Si l’on veut se convaincre encore davantage de cette vérité, on n’a qu’à voir le rôle immense que jouent aujourd’hui, dans l’existence des peuples comme dans celle des individus, les éléments d’ordre économique : industrie, commerce, finances, il semble qu’il n’y ait que cela qui compte, ce qui s’accorde avec le fait déjà signalé que la seule distinction sociale qui ait subsisté est celle qui se fonde sur la richesse matérielle. Il semble que le pouvoir financier domine toute politique, que la concurrence commerciale exerce une influence prépondérante sur les relations entre les peuples; peut-être n’est-ce là qu’une apparence, et ces choses sont elles ici moins de véritables causes que de simples moyens d’action; mais le choix de tels moyens indique bien le caractère de l’époque à laquelle ils conviennent. D’ailleurs, nos contemporains sont persuadés que les circonstances économiques sont à peu près les uniques facteurs des événements historiques, et ils s’imaginent même qu’il en a toujours été ainsi; on est allé en ce sens jusqu’à inventer une théorie qui veut tout expliquer par là exclusivement, et qui a reçu l’appellation significative de « matérialisme historique ».

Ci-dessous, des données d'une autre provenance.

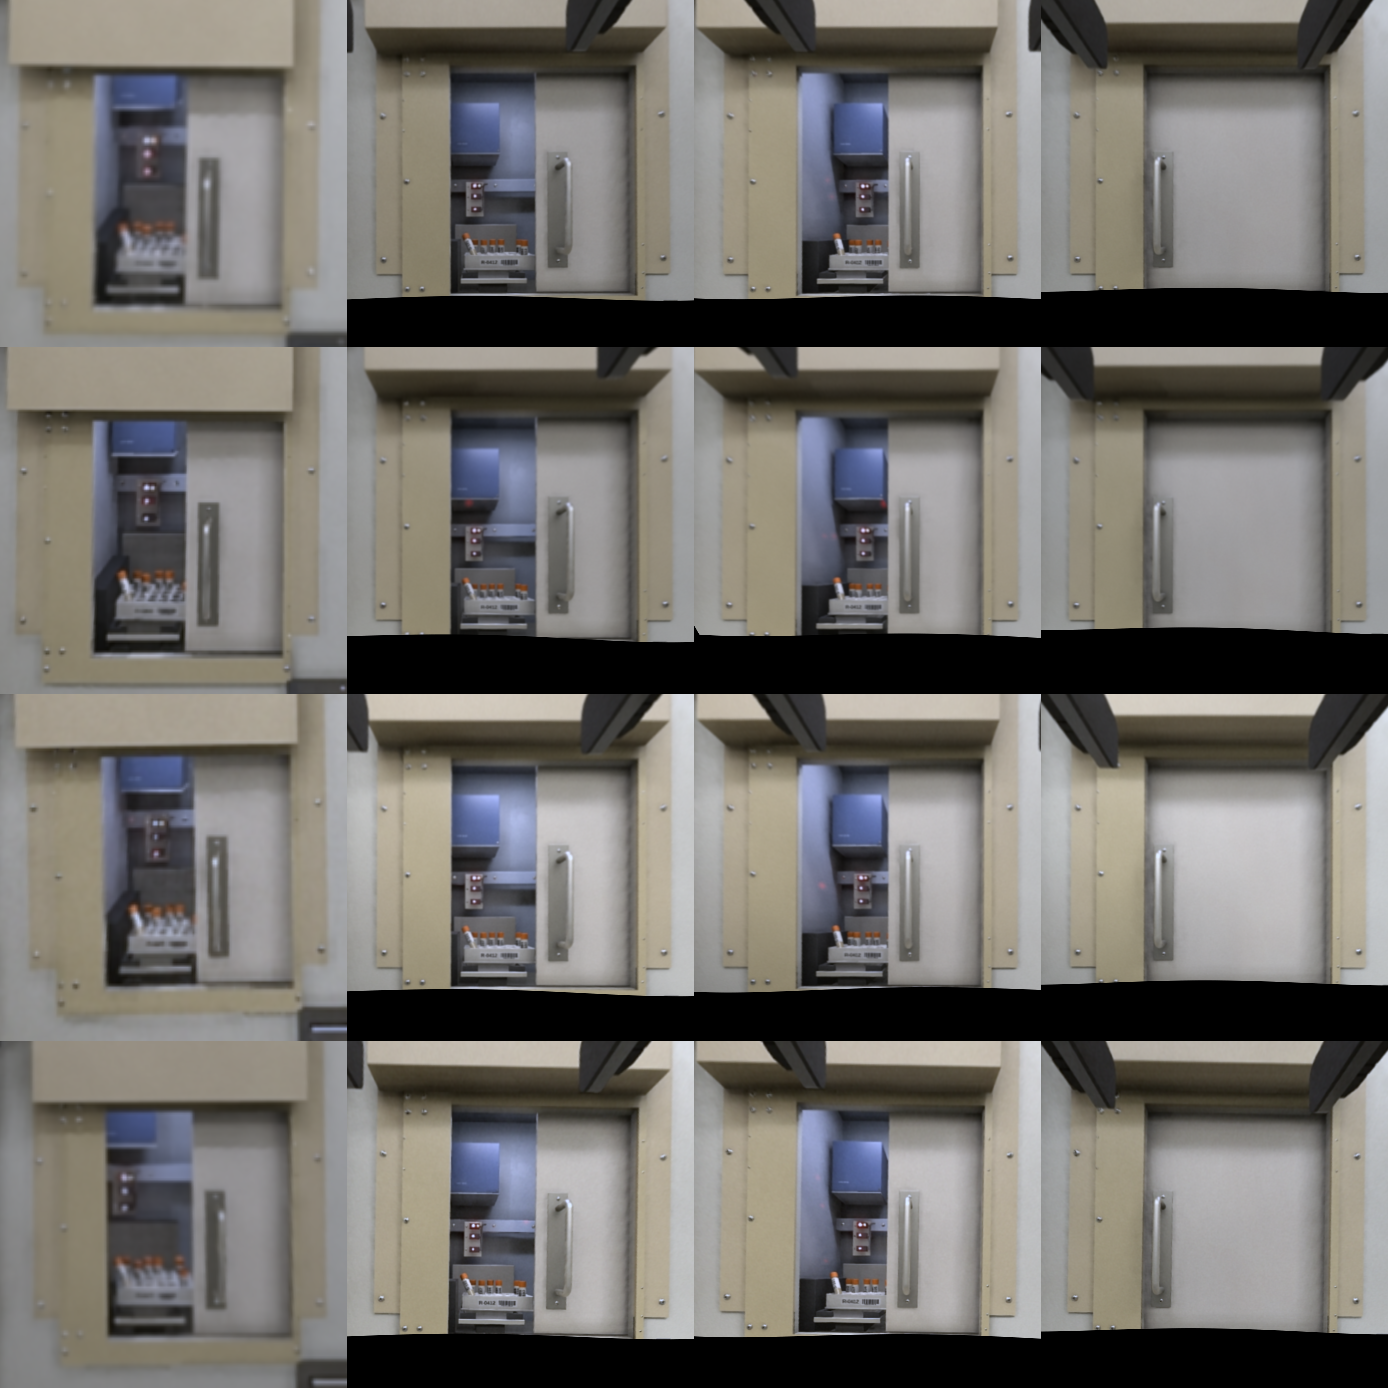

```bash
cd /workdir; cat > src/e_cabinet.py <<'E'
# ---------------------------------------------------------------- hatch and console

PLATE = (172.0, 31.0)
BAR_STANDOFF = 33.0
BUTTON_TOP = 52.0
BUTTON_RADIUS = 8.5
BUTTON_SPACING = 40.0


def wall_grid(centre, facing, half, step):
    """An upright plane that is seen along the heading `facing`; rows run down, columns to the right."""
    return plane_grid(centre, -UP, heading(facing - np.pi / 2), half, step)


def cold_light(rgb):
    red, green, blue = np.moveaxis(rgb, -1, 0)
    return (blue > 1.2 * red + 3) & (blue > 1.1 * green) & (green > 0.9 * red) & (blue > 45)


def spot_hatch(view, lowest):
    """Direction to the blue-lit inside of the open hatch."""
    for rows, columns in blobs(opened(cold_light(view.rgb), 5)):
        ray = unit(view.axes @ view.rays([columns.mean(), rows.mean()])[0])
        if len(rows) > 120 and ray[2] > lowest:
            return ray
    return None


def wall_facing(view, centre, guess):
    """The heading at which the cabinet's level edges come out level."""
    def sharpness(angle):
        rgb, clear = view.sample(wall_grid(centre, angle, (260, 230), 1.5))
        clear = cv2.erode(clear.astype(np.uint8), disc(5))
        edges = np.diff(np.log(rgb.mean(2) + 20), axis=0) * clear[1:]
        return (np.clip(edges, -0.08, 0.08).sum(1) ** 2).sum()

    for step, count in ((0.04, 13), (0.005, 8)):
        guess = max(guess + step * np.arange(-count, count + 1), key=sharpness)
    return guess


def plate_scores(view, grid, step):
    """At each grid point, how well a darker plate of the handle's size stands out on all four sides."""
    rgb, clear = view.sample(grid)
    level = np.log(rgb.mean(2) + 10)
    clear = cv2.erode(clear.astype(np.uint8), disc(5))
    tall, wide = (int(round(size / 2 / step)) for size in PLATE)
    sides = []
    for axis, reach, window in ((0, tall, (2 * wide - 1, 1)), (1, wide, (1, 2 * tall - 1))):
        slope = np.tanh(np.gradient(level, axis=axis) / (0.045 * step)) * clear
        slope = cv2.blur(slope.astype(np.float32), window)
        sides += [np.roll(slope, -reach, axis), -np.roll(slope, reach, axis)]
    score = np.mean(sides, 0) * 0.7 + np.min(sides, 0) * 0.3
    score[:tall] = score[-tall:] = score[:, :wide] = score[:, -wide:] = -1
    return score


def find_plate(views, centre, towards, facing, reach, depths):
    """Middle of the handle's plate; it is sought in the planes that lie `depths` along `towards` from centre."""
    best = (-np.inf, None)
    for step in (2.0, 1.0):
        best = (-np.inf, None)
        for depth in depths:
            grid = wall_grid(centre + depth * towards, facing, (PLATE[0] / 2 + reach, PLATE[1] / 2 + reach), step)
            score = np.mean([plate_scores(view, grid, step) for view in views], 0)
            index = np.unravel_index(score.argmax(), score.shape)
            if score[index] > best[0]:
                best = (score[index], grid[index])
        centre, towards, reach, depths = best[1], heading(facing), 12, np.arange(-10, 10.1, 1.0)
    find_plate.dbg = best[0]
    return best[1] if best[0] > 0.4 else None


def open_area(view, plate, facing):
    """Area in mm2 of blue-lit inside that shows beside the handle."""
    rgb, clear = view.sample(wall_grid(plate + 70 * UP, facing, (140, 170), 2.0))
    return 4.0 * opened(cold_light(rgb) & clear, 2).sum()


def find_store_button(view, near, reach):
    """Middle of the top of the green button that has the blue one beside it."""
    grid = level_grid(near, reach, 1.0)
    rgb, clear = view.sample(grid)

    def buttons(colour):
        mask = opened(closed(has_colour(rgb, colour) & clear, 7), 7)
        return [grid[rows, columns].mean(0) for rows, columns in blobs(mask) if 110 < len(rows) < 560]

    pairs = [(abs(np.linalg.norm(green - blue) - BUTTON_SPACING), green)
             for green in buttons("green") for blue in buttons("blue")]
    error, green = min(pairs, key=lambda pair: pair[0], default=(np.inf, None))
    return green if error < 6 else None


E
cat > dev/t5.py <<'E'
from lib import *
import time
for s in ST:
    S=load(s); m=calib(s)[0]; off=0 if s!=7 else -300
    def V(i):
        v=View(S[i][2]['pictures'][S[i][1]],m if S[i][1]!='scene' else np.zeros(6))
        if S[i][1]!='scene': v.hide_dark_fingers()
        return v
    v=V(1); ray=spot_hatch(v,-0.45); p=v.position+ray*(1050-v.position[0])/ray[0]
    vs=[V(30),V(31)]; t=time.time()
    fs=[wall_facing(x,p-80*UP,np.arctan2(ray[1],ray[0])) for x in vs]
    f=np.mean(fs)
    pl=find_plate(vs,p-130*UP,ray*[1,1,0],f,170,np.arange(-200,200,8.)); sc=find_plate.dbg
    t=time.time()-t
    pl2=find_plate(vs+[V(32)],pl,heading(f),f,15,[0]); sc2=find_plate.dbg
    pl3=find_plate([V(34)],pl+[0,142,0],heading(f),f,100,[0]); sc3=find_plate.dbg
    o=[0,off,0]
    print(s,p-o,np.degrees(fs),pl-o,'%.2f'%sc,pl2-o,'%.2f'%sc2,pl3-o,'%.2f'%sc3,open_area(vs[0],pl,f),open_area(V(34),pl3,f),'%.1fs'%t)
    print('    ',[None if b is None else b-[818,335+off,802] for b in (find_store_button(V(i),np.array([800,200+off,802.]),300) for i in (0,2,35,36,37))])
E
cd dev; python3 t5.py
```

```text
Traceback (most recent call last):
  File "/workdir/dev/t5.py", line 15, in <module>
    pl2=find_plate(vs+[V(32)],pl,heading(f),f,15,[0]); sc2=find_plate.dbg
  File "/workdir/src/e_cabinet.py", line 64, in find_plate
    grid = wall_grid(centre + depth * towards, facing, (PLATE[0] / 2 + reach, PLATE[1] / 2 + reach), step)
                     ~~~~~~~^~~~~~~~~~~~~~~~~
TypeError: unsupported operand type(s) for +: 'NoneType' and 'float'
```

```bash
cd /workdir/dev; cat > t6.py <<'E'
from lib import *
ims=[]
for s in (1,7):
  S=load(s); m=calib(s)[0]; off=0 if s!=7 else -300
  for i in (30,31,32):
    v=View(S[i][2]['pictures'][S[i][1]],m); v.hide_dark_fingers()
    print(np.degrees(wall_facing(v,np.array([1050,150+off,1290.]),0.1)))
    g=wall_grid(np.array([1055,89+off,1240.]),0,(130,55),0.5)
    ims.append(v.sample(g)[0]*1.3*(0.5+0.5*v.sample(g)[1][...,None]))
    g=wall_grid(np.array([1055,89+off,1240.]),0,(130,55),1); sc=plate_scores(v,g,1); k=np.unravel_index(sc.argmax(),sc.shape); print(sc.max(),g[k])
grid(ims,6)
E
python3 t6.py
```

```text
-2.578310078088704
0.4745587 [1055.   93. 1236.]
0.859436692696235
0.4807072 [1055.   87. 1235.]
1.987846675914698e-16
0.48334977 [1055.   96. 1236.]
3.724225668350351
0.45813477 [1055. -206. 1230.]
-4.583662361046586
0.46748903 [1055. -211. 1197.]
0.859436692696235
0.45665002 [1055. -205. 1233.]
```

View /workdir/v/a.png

On peut voir là encore l’effet d’une de ces suggestions auxquelles nous faisions allusion plus haut, suggestions qui agissent d’autant mieux qu’elles correspondent aux tendances de la mentalité générale ; et l’effet de cette suggestion est que les moyens économiques finissent par déterminer réellement presque tout ce qui se produit dans le domaine social. Sans doute, la masse a toujours été menée d’une façon ou d’une autre, et l’on pourrait dire que son rôle historique consiste surtout à se laisser mener, parce qu’elle ne représente qu’un élément passif, une « matière » au sens aristotélicien; mais aujourd’hui il suffit, pour la mener, de disposer de moyens purement matériels, cette fois au sens ordinaire du mot, ce qui montre bien le degré d’abaissement de notre époque; et, en même temps, on fait croire à cette masse qu’elle n’est pas menée, qu’elle agit spontanément et qu’elle se gouverne elle-même, et le fait qu’elle le croie permet d’entrevoir jusqu’où peut aller son inintelligence.

Pendant que nous en sommes à parler des facteurs économiques, nous en profiterons pour signaler une illusion trop répandue à ce sujet, et qui consiste à s’imaginer que les relations établies sur le terrain des échanges commerciaux peuvent servir à un rapprochement et à une entente entre les peuples, alors que, en réalité, elles ont exactement l’effet contraire. La matière, nous l’avons déjà dit bien des fois, est essentiellement multiplicité et division, donc source de luttes et de conflits ; aussi, qu’il s’agisse des peuples ou des individus, le domaine économique n’est il et ne peut il être que celui des rivalités d’intérêts. En particulier, l’Occident n’a pas à compter sur l’industrie, non plus que sur la science moderne dont elle est inséparable, pour trouver un terrain d’entente avec l’Orient; si les Orientaux en arrivent à accepter cette industrie comme une nécessité fâcheuse et d’ailleurs transitoire, car, pour eux, elle ne saurait être rien de plus, ce ne sera jamais que comme une arme leur permettant de résister à l’envahissement occidental et de sauvegarder leur propre existence. Il importe que l’on sache bien qu’il ne peut en être autrement : les Orientaux qui se résignent à envisager une concurrence économique vis-à-vis de l’Occident, malgré la répugnance qu’ils éprouvent pour ce genre d’activité, ne peuvent le faire qu’avec une seule intention, celle de se débarrasser d’une domination étrangère qui ne s’appuie que sur la force brutale, sur la puissance matérielle que l’industrie met précisément à sa disposition; la violence appelle la violence, mais on devra reconnaître que ce ne sont certes pas les Orientaux qui auront recherché la lutte sur ce terrain.